While loops execute a block of code repeatedly as long as a condition is true. In Newton’s method, we use a while loop to iterate until the approximation converges.

void main() {
  int x = 10;
  int y = 5;
  
  // Continue until convergence (y >= x)
  while (y < x) {
    x = y;
    y = (x + 20 ~/ x) ~/ 2; // Newton's method formula
    print('x: $x, y: $y');
  }
  
  // Loop stops when y >= x (converged)
}

Integer Division

Integer division (~/) divides two numbers and returns an integer result, discarding any remainder. This is essential for Newton’s method to work with integers.

void main() {
  int radicand = 16;
  int guess = 5;
  
  // Newton's method formula using integer division
  int newGuess = (guess + radicand ~/ guess) ~/ 2;
  print(newGuess); // (5 + 16/5) / 2 = (5 + 3) / 2 = 4
  
  // Without integer division, we'd get a double
  double decimal = (guess + radicand / guess) / 2;
  print(decimal); // 4.1
}

Comparison Operators

Comparison operators allow you to compare values. In Newton’s method, we use < to check if the new approximation is still improving (converging).

void main() {
  int x = 10;
  int y = 5;
  
  // Check if still converging
  bool converging = y < x;
  print(converging); // true (y is less than x, so still improving)
  
  // Used in Newton's method loop
  while (y < x) {
    // Continue iterating
    x = y;
    y = (x + 16 ~/ x) ~/ 2;
  }
}

Arithmetic Operations

Basic arithmetic operations are used in Newton’s method formula: (guess + number/guess) / 2. This combines addition, division, and integer division.

void main() {
  int radicand = 16;
  int guess = 8;
  
  // Newton's method: (guess + radicand/guess) / 2
  int newGuess = (guess + radicand ~/ guess) ~/ 2;
  print(newGuess); // (8 + 16/8) / 2 = (8 + 2) / 2 = 5
  
  // Initial guess calculation
  int initialGuess = (radicand + 1) ~/ 2;
  print(initialGuess); // (16 + 1) / 2 = 8
}

Conditional Logic

You can use if statements to handle edge cases before performing calculations. For square root, we check if the number is 0 or 1.

void main() {
  int radicand = 1;
  
  // Handle edge cases: 0 and 1 are their own square roots
  if (radicand < 2) {
    print(radicand); // Return early for 0 or 1
  } else {
    // Perform Newton's method calculation
    print("Calculate using Newton's method");
  }
}

Introduction

We are launching a deep space exploration rocket and we need a way to make sure the navigation system stays on target.

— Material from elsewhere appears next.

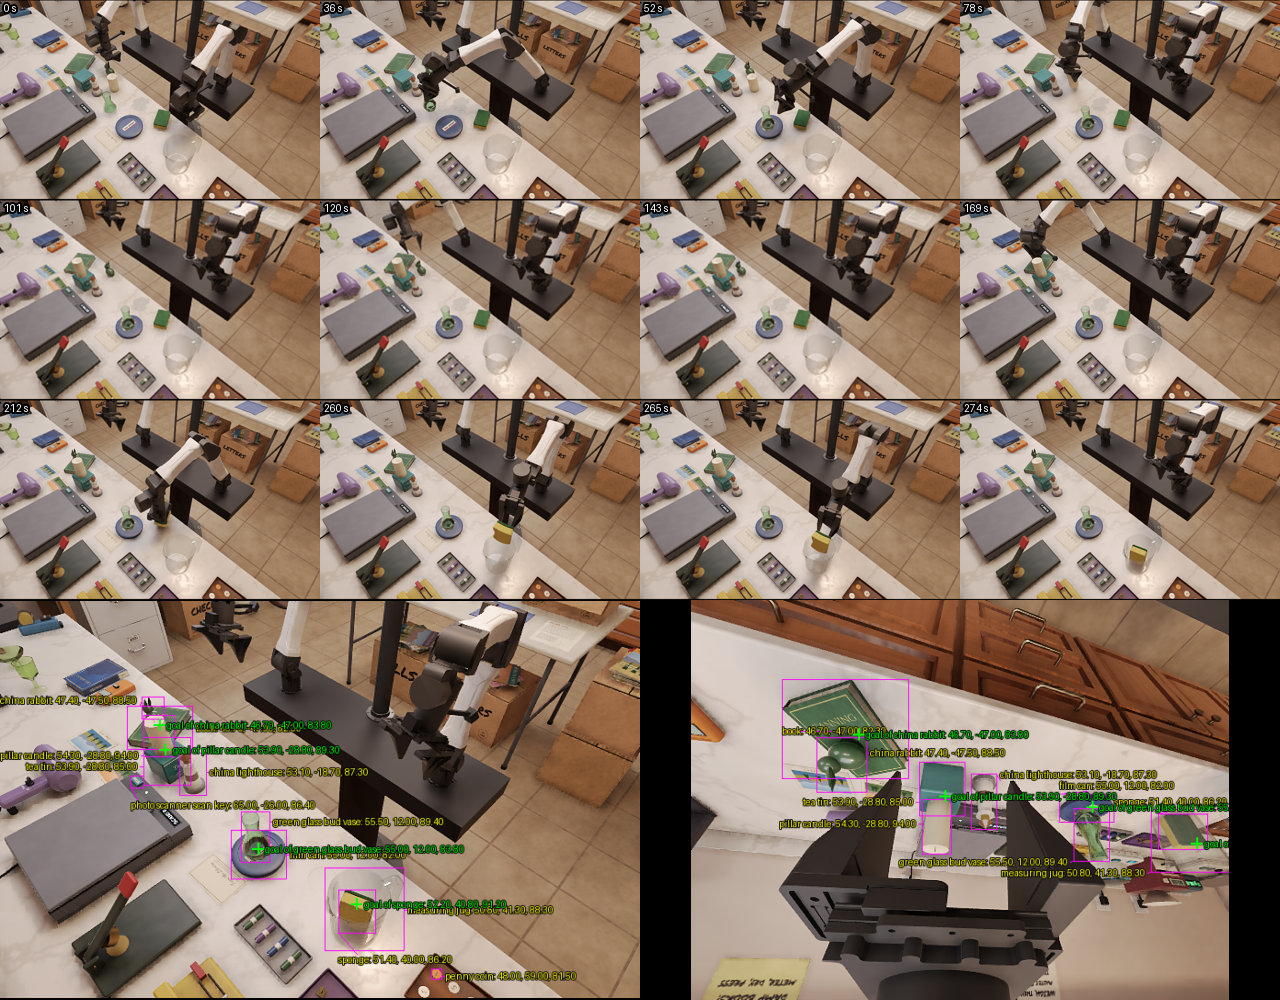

As the first step in our calculation, we take a target number and find its square root (that is, the number that when multiplied by itself equals the target number).

The journey will be very long. To make the batteries last as long as possible, we had to make our rocket’s onboard computer very power efficient. Unfortunately that means that we can’t rely on fancy math libraries and functions, as they use more power. Instead we want to implement our own square root calculation.

Instructions

Your task is to calculate the square root of a given number.

Try to avoid using the pre-existing math libraries of your language.

As input you’ll be given a positive whole number, i.e. 1, 2, 3, 4…

You are only required to handle cases where the result is a positive whole number.

Some potential approaches:

Linear or binary search for a number that gives the input number when squared.
Successive approximation using Newton’s or Heron’s method.
Calculating one digit at a time or one bit at a time.

What is square root?

The square root of a number is a value that, when multiplied by itself, gives the original number. For example, the square root of 16 is 4, because 4 × 4 = 16.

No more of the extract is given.